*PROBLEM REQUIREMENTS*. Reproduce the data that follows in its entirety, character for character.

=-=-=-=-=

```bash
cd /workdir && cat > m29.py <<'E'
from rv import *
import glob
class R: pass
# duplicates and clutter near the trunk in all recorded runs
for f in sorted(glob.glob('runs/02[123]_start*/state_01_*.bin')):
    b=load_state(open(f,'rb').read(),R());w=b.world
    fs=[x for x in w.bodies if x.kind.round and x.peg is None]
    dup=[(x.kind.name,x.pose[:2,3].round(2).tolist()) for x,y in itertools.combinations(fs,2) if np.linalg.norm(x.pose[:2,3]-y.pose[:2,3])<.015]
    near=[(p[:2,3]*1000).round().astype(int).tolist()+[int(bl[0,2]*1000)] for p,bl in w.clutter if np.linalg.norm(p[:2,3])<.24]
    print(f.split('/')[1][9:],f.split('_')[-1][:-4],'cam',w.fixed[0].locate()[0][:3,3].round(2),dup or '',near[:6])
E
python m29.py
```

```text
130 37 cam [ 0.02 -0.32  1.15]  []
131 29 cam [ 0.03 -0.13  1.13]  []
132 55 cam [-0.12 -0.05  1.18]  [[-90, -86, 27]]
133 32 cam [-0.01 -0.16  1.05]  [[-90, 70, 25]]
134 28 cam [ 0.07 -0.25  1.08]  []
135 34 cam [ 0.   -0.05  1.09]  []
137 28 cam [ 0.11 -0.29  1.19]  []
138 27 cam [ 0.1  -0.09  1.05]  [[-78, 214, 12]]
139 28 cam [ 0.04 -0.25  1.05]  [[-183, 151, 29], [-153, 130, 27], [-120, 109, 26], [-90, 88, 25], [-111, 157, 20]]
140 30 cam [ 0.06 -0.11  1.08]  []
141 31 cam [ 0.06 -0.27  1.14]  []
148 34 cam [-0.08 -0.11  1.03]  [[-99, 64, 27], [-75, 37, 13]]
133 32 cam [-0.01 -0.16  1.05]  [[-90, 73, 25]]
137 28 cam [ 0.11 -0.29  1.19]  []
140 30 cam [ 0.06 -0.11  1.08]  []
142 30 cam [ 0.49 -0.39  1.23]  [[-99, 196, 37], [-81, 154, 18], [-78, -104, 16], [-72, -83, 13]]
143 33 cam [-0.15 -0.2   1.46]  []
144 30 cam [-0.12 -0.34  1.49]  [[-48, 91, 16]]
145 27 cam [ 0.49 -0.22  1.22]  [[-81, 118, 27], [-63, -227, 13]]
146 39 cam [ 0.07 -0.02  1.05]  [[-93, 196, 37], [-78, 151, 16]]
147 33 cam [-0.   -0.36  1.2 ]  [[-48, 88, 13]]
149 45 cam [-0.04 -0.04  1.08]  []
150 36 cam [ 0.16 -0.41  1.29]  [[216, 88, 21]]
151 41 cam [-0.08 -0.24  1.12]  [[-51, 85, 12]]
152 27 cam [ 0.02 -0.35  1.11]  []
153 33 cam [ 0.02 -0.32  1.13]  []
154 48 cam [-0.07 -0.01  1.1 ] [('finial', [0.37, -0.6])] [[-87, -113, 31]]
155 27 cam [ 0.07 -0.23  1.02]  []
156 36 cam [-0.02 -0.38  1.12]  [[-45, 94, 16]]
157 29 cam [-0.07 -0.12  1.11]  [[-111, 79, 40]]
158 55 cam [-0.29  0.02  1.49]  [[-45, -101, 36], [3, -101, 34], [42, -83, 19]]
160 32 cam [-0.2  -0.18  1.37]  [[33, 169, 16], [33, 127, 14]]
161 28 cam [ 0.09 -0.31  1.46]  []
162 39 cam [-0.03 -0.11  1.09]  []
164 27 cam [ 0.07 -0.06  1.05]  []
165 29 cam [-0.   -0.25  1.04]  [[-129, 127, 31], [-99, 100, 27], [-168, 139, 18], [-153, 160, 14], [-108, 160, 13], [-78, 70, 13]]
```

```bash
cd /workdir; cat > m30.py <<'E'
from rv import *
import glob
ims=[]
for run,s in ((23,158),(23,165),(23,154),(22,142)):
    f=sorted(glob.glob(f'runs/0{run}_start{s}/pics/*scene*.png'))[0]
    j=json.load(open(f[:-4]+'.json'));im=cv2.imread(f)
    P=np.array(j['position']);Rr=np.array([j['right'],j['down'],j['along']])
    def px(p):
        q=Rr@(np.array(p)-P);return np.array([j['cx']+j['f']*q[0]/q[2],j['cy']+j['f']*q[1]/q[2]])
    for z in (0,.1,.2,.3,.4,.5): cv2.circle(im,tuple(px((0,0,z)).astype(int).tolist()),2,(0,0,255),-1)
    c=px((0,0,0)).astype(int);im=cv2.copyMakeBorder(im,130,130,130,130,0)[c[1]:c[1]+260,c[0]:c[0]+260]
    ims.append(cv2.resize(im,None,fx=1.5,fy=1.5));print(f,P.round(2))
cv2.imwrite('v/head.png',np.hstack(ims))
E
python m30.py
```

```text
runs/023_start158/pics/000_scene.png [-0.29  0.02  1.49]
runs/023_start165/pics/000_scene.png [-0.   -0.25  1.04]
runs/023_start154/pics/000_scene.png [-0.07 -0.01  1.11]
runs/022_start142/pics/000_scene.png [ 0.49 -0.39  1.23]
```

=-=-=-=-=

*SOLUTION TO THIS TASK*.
```bash
cd /workdir && cat > m29.py <<'E'
from rv import *
import glob
class R: pass
# duplicates and clutter near the trunk in all recorded runs
for f in sorted(glob.glob('runs/02[123]_start*/state_01_*.bin')):
    b=load_state(open(f,'rb').read(),R());w=b.world
    fs=[x for x in w.bodies if x.kind.round and x.peg is None]
    dup=[(x.kind.name,x.pose[:2,3].round(2).tolist()) for x,y in itertools.combinations(fs,2) if np.linalg.norm(x.pose[:2,3]-y.pose[:2,3])<.015]
    near=[(p[:2,3]*1000).round().astype(int).tolist()+[int(bl[0,2]*1000)] for p,bl in w.clutter if np.linalg.norm(p[:2,3])<.24]
    print(f.split('/')[1][9:],f.split('_')[-1][:-4],'cam',w.fixed[0].locate()[0][:3,3].round(2),dup or '',near[:6])
E
python m29.py
```

```text
130 37 cam [ 0.02 -0.32  1.15]  []
131 29 cam [ 0.03 -0.13  1.13]  []
132 55 cam [-0.12 -0.05  1.18]  [[-90, -86, 27]]
133 32 cam [-0.01 -0.16  1.05]  [[-90, 70, 25]]
134 28 cam [ 0.07 -0.25  1.08]  []
135 34 cam [ 0.   -0.05  1.09]  []
137 28 cam [ 0.11 -0.29  1.19]  []
138 27 cam [ 0.1  -0.09  1.05]  [[-78, 214, 12]]
139 28 cam [ 0.04 -0.25  1.05]  [[-183, 151, 29], [-153, 130, 27], [-120, 109, 26], [-90, 88, 25], [-111, 157, 20]]
140 30 cam [ 0.06 -0.11  1.08]  []
141 31 cam [ 0.06 -0.27  1.14]  []
148 34 cam [-0.08 -0.11  1.03]  [[-99, 64, 27], [-75, 37, 13]]
133 32 cam [-0.01 -0.16  1.05]  [[-90, 73, 25]]
137 28 cam [ 0.11 -0.29  1.19]  []
140 30 cam [ 0.06 -0.11  1.08]  []
142 30 cam [ 0.49 -0.39  1.23]  [[-99, 196, 37], [-81, 154, 18], [-78, -104, 16], [-72, -83, 13]]
143 33 cam [-0.15 -0.2   1.46]  []
144 30 cam [-0.12 -0.34  1.49]  [[-48, 91, 16]]
145 27 cam [ 0.49 -0.22  1.22]  [[-81, 118, 27], [-63, -227, 13]]
146 39 cam [ 0.07 -0.02  1.05]  [[-93, 196, 37], [-78, 151, 16]]
147 33 cam [-0.   -0.36  1.2 ]  [[-48, 88, 13]]
149 45 cam [-0.04 -0.04  1.08]  []
150 36 cam [ 0.16 -0.41  1.29]  [[216, 88, 21]]
151 41 cam [-0.08 -0.24  1.12]  [[-51, 85, 12]]
152 27 cam [ 0.02 -0.35  1.11]  []
153 33 cam [ 0.02 -0.32  1.13]  []
154 48 cam [-0.07 -0.01  1.1 ] [('finial', [0.37, -0.6])] [[-87, -113, 31]]
155 27 cam [ 0.07 -0.23  1.02]  []
156 36 cam [-0.02 -0.38  1.12]  [[-45, 94, 16]]
157 29 cam [-0.07 -0.12  1.11]  [[-111, 79, 40]]
158 55 cam [-0.29  0.02  1.49]  [[-45, -101, 36], [3, -101, 34], [42, -83, 19]]
160 32 cam [-0.2  -0.18  1.37]  [[33, 169, 16], [33, 127, 14]]
161 28 cam [ 0.09 -0.31  1.46]  []
162 39 cam [-0.03 -0.11  1.09]  []
164 27 cam [ 0.07 -0.06  1.05]  []
165 29 cam [-0.   -0.25  1.04]  [[-129, 127, 31], [-99, 100, 27], [-168, 139, 18], [-153, 160, 14], [-108, 160, 13], [-78, 70, 13]]
```

```bash
cd /workdir; cat > m30.py <<'E'
from rv import *
import glob
ims=[]
for run,s in ((23,158),(23,165),(23,154),(22,142)):
    f=sorted(glob.glob(f'runs/0{run}_start{s}/pics/*scene*.png'))[0]
    j=json.load(open(f[:-4]+'.json'));im=cv2.imread(f)
    P=np.array(j['position']);Rr=np.array([j['right'],j['down'],j['along']])
    def px(p):
        q=Rr@(np.array(p)-P);return np.array([j['cx']+j['f']*q[0]/q[2],j['cy']+j['f']*q[1]/q[2]])
    for z in (0,.1,.2,.3,.4,.5): cv2.circle(im,tuple(px((0,0,z)).astype(int).tolist()),2,(0,0,255),-1)
    c=px((0,0,0)).astype(int);im=cv2.copyMakeBorder(im,130,130,130,130,0)[c[1]:c[1]+260,c[0]:c[0]+260]
    ims.append(cv2.resize(im,None,fx=1.5,fy=1.5));print(f,P.round(2))
cv2.imwrite('v/head.png',np.hstack(ims))
E
python m30.py
```

```text
runs/023_start158/pics/000_scene.png [-0.29  0.02  1.49]
runs/023_start165/pics/000_scene.png [-0.   -0.25  1.04]
runs/023_start154/pics/000_scene.png [-0.07 -0.01  1.11]
runs/022_start142/pics/000_scene.png [ 0.49 -0.39  1.23]
```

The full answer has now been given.